If you were waiting eagerly for the government’s response to the Settling Disputes in the County Court consultation paper then you’ll have to wait a while longer. It has been put back from the end of October date – no idea if the postponement is related to Mr Djanogly having his referral fee duties removed.
Anyway people have been lining up to say what a bad idea mandatory mediation would be. Lord Neuberger gave a vigorous defence of the right to resort to the courts in a speech last March. He said;
The only way the party in the right can get what he deserves, can vindicate his rights, is to go to court, and any civilized system should ensure that he is able to do so.
Mr Justice Ramsey speaking at the CIArb’s Mediation Symposium this month argued that introducing mandatory mediation would be unwise, stating that “the essence of mediation is that it should be voluntary“.
Speaking at the same event Professor Dame Hazel Genn says that the drive by the government towards mediation is diverting attention away from the cutbacks to the funding of the civil justice system. She is quoted as saying that “Mediation may be about access, but it is not about justice” and that although mediators facilitate settlement they do not provide access to justice.
Here’s what I think:
- I agree with Lord Neuberger – without the threat of the litigation stick what’s the point of settling any claim against you?
- Of course the government is only interested in mediation because it thinks promoting it will save them money.
- Yes the essence of mediation is that it is voluntary.
That’s why – much though I may benefit from it financially – I am against mandatory mediation. The crazy thing about the proposals for mediation information sessions and the like is that everything is already in place – solicitors are obliged to inform clients about ADR and judges are obliged to ensure it is used where appropriate. You don’t need new schemes, you need to use the existing ones.





My understanding is that it would only be mandatory for litigating parties to attempt mediation. Which means that they would NOT be denied their right to proceed to court if Mediation was unsuccessful and, obviously, if it was successful that would be an end to the matter.

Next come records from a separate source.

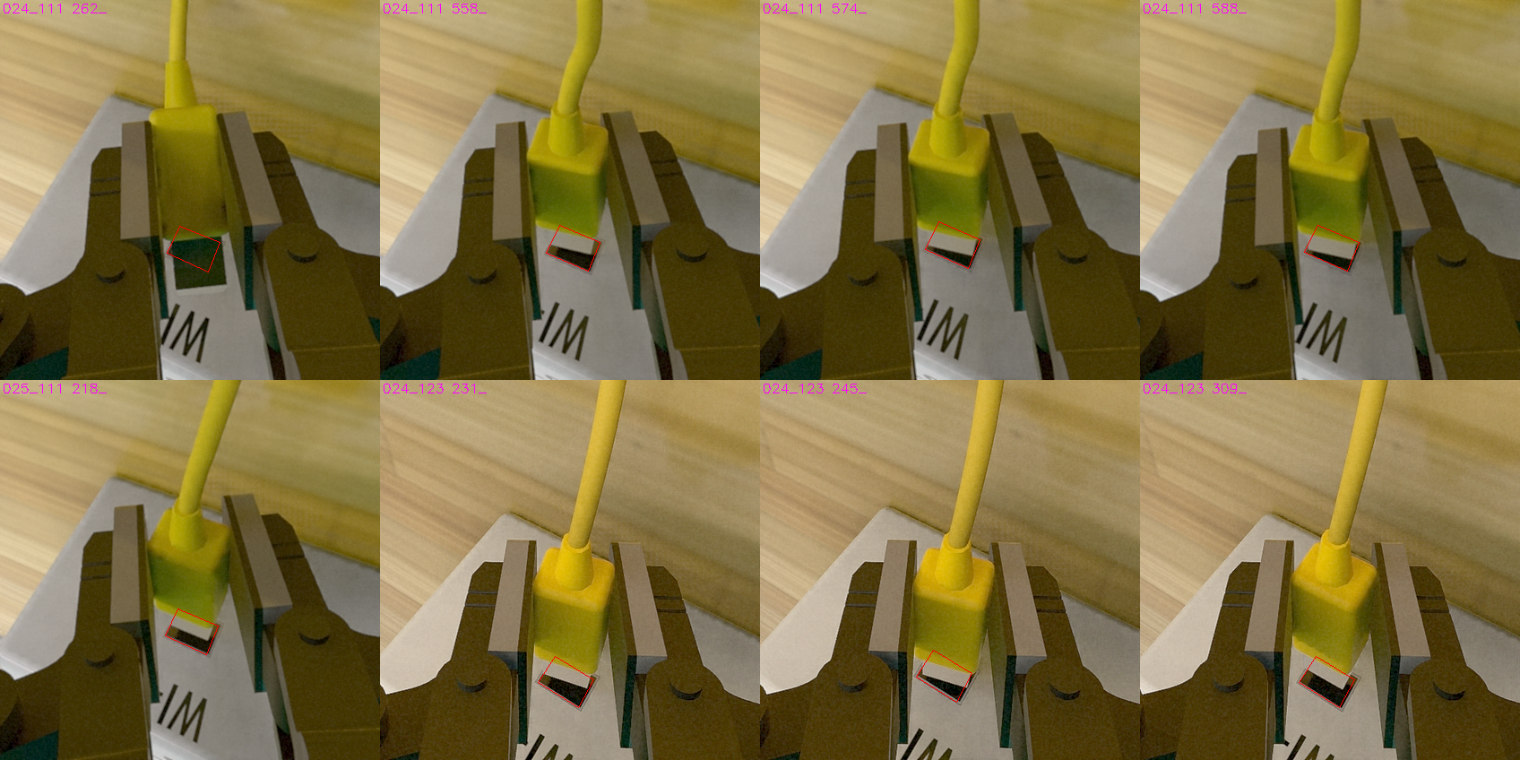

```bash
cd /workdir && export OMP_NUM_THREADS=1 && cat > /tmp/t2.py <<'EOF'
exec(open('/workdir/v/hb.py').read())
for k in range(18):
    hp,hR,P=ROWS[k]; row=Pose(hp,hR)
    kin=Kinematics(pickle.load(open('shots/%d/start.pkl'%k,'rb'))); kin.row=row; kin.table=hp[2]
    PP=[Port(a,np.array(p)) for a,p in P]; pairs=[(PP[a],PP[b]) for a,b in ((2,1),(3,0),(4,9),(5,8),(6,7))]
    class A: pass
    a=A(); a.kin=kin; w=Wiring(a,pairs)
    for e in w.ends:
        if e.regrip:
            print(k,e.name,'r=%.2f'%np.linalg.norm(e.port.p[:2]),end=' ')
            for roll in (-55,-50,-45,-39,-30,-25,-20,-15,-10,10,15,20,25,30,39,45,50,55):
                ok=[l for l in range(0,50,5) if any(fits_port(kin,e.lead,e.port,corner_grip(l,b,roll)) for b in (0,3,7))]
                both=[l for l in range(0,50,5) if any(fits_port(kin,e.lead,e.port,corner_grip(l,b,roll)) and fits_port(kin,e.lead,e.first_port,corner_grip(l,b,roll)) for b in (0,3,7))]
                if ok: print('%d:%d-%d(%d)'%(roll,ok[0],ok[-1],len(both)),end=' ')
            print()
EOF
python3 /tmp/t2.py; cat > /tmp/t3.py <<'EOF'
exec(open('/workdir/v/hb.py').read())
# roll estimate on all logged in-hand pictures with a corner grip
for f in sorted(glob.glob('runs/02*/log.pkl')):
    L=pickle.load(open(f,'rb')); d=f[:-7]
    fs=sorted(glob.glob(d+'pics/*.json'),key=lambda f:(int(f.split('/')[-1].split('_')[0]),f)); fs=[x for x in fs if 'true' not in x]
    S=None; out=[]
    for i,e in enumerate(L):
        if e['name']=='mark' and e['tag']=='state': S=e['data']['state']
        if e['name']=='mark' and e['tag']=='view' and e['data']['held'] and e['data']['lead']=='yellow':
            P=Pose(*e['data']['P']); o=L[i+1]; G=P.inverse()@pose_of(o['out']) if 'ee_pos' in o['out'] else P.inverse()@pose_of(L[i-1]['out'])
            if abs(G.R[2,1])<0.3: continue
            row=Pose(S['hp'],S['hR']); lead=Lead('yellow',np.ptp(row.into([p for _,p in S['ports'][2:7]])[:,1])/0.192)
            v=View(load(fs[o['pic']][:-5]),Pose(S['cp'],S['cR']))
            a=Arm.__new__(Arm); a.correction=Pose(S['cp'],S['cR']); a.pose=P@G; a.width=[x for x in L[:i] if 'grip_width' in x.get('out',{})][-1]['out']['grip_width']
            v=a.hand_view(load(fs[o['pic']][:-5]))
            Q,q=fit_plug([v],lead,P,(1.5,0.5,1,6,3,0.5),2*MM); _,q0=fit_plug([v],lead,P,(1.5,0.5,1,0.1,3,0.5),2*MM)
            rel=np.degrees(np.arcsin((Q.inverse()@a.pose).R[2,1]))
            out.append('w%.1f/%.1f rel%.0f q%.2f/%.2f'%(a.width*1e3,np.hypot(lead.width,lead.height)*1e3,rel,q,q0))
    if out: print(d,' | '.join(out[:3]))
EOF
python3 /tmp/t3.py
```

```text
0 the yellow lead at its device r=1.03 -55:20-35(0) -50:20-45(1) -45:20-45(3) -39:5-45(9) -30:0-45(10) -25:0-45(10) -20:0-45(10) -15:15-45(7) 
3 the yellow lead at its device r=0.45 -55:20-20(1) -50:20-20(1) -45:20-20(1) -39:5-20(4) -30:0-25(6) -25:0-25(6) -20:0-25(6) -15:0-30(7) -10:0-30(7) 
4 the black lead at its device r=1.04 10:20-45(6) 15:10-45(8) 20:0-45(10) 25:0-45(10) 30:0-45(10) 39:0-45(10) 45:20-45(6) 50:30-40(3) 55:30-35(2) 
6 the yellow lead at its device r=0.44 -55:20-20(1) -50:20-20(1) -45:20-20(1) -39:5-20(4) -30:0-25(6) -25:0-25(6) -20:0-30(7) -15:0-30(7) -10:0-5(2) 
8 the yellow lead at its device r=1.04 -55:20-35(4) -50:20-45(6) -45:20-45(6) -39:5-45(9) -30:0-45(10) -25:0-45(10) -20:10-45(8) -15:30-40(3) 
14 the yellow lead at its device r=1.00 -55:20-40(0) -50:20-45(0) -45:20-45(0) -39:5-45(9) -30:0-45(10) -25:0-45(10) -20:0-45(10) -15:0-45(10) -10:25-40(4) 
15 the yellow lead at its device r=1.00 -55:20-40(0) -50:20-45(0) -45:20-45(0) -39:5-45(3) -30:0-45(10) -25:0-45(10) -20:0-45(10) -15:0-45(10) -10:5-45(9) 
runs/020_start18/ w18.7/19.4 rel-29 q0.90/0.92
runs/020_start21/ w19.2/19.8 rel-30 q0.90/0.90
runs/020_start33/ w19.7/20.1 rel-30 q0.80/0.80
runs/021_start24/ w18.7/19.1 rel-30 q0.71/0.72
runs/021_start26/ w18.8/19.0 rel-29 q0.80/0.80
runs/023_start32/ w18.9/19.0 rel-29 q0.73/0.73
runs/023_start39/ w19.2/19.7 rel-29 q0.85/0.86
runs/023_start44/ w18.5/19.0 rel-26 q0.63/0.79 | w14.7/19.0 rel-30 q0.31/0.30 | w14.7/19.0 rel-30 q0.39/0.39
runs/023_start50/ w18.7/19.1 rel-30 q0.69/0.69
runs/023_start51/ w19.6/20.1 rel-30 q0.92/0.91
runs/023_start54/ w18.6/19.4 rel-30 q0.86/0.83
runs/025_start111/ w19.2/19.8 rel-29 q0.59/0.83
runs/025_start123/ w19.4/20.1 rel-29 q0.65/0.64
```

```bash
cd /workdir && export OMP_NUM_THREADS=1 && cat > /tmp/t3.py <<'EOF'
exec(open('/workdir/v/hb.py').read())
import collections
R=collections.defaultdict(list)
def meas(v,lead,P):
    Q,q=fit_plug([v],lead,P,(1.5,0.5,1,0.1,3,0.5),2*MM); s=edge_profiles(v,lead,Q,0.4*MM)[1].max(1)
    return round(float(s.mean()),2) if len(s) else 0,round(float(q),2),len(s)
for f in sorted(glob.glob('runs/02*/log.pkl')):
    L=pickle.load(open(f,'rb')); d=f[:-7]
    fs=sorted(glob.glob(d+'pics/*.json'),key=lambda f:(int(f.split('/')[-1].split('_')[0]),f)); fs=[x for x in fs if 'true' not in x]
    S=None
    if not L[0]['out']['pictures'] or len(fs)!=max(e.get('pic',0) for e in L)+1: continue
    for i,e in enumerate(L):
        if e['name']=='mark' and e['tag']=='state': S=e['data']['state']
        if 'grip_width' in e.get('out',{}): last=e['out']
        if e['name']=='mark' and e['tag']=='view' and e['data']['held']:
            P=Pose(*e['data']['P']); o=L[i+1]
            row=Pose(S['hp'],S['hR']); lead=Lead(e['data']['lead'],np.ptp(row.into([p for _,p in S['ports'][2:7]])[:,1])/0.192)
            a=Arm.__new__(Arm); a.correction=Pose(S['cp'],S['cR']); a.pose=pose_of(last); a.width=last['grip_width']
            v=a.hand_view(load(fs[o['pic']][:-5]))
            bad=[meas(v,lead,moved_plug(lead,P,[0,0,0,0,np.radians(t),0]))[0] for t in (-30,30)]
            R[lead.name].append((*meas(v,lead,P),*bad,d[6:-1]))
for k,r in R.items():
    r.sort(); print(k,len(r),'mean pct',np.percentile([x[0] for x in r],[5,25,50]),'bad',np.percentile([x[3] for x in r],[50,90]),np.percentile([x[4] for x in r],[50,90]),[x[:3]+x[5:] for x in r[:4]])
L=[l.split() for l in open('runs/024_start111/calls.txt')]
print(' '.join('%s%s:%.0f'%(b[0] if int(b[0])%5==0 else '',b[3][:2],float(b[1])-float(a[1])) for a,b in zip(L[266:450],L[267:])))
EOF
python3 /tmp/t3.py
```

Against this background Lord Neuburger’s point is wholly accepted and Dame Hazel Genn’s point has no relevance because,and setting aside the arguments on funding, mediation per se is certainly not a denial of justice. It is disingenuous for members of the judiciary and legal academics to use mediation as a stick to beat the government on funding issues in the name of justice. Ask any party who has successfully mediated a case whether they have been denied justice: I’m sure the answer will be ‘thank heavens its over for a fraction of the cost and guess what I’ve managed to get some useful add-ons which the court wouldn’t have had the power to order’. For heavens sake, Mediation is an adjunct to litigation but most worrying is that its benefits are viewed by some members of the legal profession as a threat to profit costs.
It seems to me that even the judiciary now fear that legally represented litigants wont reach the courtroom (nor,ironically the steps of the court) with adverse costs consequences for the profession as a whole. My view is that the Govt has no choice but to make Mediation mandatory with judicial discretion to waive the requirement in wholly unsuited cases with the onus upon the applicant to justify reasons for a waiver.
Why? because and despite that fact that a lawyer is under duty to advise clients about Mediation this simply is not happening opportunities are missed every day of the week. Time and again I am asked by people to explain Mediation and was recently asked: how can I make it happen as a way of sorting my litigation?! How can I get my own solicitor and the other side on board to even consider it? I have attended lengthy courses over the past three weeks and have taken every opportunity to take to lawyers about mediation and have been shocked by their lack of basic knowledge as to how it works in practice and their general ambivalence based upon ignorance.
The Jackson review has ensured that the advantageous funding arrangements of the past decade are over. Mediation is but one avenue for resolving disputes. When it works with the benefit of a trained professionals how is this a denial of justice? Surely it is a facilitator for justice as between the parties.
I have worked in the legal profession for many years and have helped to facilitate settlement of countless cases. More recently I heard members of the judiciary express concern at the current increase of litigants in person and the unholy prospect of more. The fact is that funding cuts are with us they are not going to go away. The govt is looking for alternatives and although its motives may be questionable, it is at least looking to ease the effects of its policies. Therefore, and instead of attacking Mediation, the judiciary and legal academics should lobby tirelessly and present hard evidence to the govt that their policies will have long term damaging effects for the public – whom we are here to serve; in their best interests not ours.